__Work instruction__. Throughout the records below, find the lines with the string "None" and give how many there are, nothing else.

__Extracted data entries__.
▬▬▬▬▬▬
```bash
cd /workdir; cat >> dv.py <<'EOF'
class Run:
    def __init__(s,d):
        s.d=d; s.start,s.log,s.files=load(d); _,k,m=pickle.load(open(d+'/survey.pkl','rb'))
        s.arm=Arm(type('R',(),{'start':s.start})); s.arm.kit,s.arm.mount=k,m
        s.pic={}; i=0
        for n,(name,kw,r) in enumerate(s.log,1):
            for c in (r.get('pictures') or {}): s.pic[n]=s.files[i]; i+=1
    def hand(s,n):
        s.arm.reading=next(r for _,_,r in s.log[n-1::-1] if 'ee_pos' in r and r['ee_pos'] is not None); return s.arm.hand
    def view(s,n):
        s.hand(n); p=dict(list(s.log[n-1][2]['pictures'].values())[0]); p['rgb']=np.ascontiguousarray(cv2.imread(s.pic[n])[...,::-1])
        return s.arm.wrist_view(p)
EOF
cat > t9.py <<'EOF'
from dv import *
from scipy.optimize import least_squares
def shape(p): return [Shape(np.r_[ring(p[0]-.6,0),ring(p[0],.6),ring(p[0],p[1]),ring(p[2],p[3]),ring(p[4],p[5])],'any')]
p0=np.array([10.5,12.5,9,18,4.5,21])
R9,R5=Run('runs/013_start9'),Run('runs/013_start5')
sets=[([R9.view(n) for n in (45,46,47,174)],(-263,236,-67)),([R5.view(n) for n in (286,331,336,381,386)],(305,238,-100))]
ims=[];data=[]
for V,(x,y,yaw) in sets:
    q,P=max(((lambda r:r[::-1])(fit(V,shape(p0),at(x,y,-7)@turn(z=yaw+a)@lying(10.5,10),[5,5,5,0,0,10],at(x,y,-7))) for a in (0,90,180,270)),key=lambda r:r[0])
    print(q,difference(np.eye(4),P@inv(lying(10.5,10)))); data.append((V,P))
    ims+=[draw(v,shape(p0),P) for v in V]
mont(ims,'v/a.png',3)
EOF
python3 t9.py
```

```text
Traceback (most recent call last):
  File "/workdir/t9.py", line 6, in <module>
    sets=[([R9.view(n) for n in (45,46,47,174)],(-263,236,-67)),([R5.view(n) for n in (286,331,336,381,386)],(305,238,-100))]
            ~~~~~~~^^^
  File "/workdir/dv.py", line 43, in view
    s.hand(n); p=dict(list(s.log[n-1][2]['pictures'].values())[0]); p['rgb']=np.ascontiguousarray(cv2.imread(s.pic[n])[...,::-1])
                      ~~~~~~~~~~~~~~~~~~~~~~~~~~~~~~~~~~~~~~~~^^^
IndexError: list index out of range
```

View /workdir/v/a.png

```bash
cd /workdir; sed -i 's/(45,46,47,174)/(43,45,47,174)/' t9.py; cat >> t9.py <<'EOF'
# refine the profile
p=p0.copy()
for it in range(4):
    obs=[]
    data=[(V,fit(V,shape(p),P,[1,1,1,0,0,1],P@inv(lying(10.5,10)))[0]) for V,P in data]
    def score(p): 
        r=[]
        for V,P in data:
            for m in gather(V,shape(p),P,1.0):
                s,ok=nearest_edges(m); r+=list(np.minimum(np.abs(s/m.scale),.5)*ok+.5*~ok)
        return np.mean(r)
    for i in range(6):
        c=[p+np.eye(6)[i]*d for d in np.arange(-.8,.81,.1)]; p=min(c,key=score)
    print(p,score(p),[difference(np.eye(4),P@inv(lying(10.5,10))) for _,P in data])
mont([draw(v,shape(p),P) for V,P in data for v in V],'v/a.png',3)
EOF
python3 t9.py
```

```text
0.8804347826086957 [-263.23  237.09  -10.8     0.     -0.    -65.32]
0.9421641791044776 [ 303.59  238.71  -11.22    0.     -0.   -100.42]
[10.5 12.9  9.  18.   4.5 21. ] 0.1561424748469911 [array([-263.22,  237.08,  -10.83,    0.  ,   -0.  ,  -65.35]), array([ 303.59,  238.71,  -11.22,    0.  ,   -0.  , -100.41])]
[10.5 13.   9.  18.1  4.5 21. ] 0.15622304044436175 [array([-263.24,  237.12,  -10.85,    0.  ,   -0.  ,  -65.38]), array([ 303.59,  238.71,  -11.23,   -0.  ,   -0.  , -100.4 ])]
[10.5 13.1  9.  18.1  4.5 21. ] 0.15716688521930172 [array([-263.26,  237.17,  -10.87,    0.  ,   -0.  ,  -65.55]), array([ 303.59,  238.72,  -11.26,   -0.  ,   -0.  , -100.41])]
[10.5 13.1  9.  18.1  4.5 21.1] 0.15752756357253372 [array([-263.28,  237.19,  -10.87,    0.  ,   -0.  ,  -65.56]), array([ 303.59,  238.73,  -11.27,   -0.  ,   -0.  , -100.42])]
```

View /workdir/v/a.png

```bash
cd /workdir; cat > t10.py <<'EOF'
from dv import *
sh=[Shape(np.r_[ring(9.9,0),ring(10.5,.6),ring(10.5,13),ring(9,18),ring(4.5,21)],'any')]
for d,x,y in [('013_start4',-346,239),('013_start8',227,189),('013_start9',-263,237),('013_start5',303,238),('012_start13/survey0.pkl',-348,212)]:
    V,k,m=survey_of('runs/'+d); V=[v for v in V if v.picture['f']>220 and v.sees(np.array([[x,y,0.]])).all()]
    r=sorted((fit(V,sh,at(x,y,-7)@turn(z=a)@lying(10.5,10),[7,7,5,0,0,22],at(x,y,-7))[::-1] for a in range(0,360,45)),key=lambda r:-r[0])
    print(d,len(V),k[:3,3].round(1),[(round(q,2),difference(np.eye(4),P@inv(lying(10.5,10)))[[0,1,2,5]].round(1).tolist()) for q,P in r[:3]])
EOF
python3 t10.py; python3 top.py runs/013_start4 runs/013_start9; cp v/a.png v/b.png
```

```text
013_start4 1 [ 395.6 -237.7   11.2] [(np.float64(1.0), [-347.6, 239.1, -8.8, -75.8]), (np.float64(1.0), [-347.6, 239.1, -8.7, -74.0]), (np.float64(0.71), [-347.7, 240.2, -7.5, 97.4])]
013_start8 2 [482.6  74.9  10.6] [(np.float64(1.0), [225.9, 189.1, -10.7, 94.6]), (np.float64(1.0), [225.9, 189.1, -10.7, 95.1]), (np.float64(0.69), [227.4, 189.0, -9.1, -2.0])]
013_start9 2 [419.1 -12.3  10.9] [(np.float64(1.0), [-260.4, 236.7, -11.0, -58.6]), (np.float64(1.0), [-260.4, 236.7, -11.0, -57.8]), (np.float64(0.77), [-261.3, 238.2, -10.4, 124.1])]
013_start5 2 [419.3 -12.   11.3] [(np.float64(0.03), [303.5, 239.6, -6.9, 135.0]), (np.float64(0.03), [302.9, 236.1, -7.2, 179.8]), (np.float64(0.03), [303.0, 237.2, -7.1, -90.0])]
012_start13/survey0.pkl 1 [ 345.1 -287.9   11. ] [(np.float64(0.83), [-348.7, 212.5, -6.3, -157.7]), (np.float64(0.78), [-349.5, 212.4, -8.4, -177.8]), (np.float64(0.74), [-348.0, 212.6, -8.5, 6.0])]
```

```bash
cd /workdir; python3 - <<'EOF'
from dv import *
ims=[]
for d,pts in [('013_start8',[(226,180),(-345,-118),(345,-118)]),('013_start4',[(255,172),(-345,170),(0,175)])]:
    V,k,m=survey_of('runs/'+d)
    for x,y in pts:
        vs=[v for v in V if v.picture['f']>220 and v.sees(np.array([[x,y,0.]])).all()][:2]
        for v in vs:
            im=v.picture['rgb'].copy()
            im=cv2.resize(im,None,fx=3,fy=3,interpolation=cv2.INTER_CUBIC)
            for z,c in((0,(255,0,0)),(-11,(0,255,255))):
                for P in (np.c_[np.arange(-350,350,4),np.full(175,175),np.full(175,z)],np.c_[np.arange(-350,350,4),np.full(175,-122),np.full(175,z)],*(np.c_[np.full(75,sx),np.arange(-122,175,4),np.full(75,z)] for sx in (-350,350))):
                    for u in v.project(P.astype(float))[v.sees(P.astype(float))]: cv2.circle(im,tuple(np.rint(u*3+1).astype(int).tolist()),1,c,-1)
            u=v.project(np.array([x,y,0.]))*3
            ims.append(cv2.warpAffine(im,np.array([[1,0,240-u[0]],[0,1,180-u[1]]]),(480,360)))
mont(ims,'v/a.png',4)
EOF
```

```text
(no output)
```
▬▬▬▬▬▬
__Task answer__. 2